A group of us went back to my house afterwards, already heavily intoxicated. The Mammy and the Daddy had already set out drinks, which were hastily tucked in to by a number of the group. I avoided further alcohol at this point, and resolved to having what one of the girls calls a DMC with the Meath Man while he drank and smoked. I couldn't stand for most of it. I literally had to pick my moments wisely and appropriately, before collapsing back onto my seat (which was actually a sleeper in the garden).

I managed to walk around again after some time and a little encouragement, and two hours later the guests were leaving. Those two hours involved a number of broken glasses, lots of alcohol consumption, the breaking of a flower pot, a tour of the house (minus the bedrooms that aren't mine), more DMCs and a few falling people.

Le Conclusion
Overall, a successful week. But no study or reading done. Still, I think part of my education process involves having friends and having four parties in a week at least once. Further conclusions that can be drawn from the experience? My friends are crazy, my liver doesn't hate me, I can survive partying better than I first thought and I definitely want to continue living my life to the full.

And there you have it, my summary of all the parties!
__________________________________________

This blog post was brought to you by the letter H, for Half-Assed Hangover. I'm tired, my stomach feels funny (I can't tell if I'm hungry or full!) but I don't have a headache or any of the other features of a hangover. My body really doesn't like trying too hard, does it?

Monday, February 6, 2012

Balance

Like everybody else in this world, I make mistake. I made one that got me upset earlier, confusing my time table and not being able to take part in a workshop as a result of it. I freaked out more than a little bit.

However, I was determined not to let it get the best of me. So I reacted with writing. However good or bad I might be (I don't pretend to be an expert in myself) it's something I know I can do at least a little bit right. So I sat down in my Nerd Corner/Corner of Shame and I got to writing. I won't say what. It's still sooper sekrit. But it had swearing and anger and I got to vent through this story all the little things that were going through my head.

It's a sort of therapy that works on me when I get a bit down, like everyone does. I'm happy writing, because it restores me to some sense of security and comfort and I don't feel like I'm going to mess up tremendously. I wrote a few hundred words, before people started arriving for Drama and I had to stop, but it was enough for me.
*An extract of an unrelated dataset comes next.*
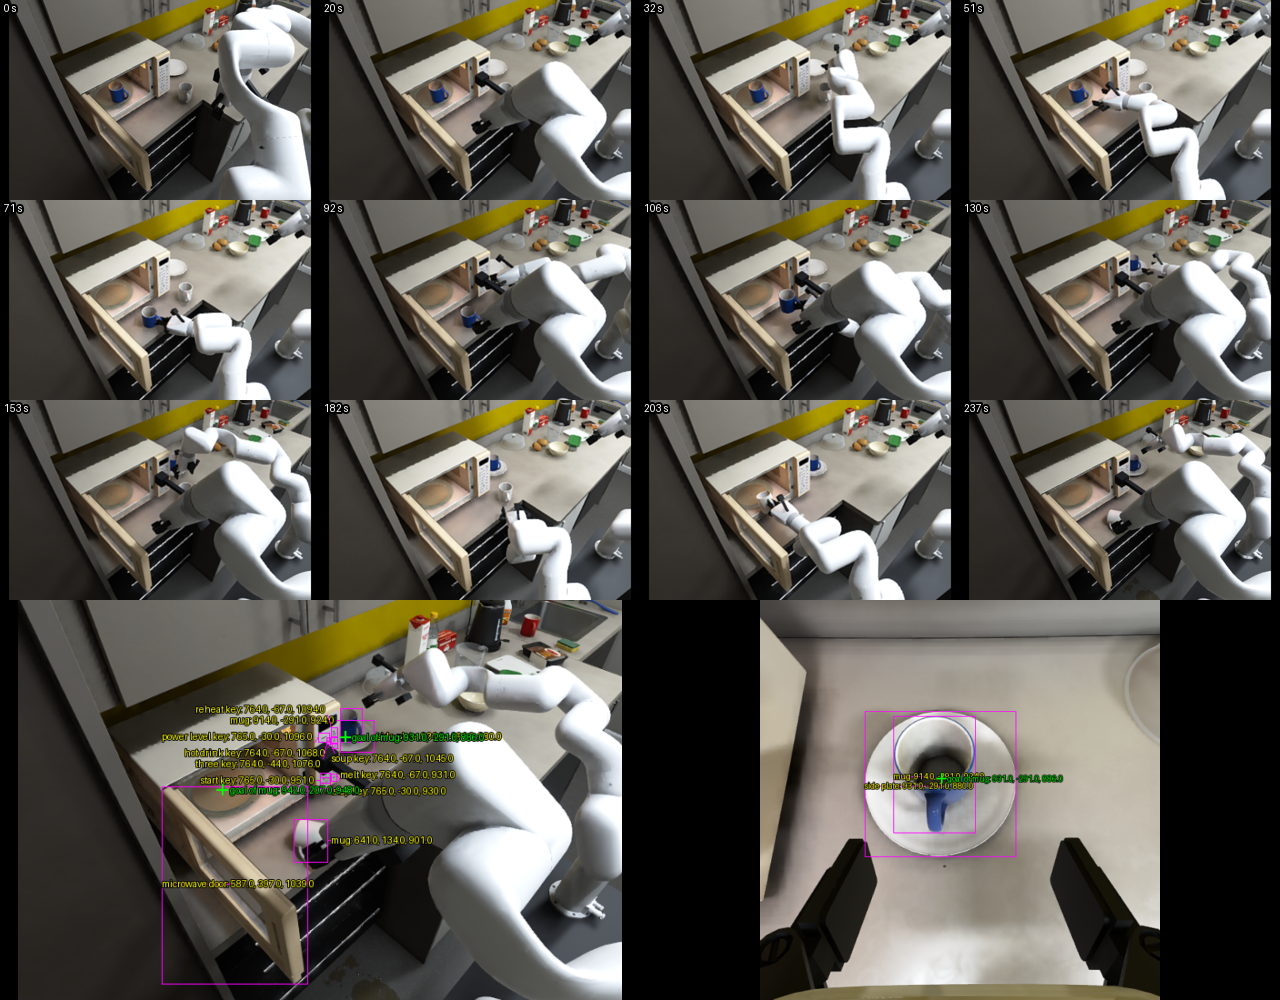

Writing wouldn't work for everyone. Some people, no matter how good they might be at it, don't believe in their ability. But there's something everyone can do that makes them happy, and I reckon we just need to find those things for our own emotional balance. It's like a weighing scales; when something bad happens and/or we get upset, we need something to fall back on.

For me, of course, writing a blog or an email isn't going to sort it out. I need to write fiction, something that I can just let loose with. I like to write angry characters, people with problems, people who don't know how to deal with the world, people who are weird and wonderful but don't fit in. I like writing characters that are that little bit like me that I can understand them, but that are so bizarre I still need to do some thinking about them.

And that works for me. I'm addicted to people, and making them up always helps me satisfy my need to vent problems at them.

I'm weird like that. But hey, anything to get an emotional balance right? It stops me making big mistakes (and boy do I make those...). More than that, though, it helps me make the right choices. (Bliss, The Phantom Zone, my website, The Rest is Silence...)

And this post? This was just me spewing up words. Sure it has to happen somewhere.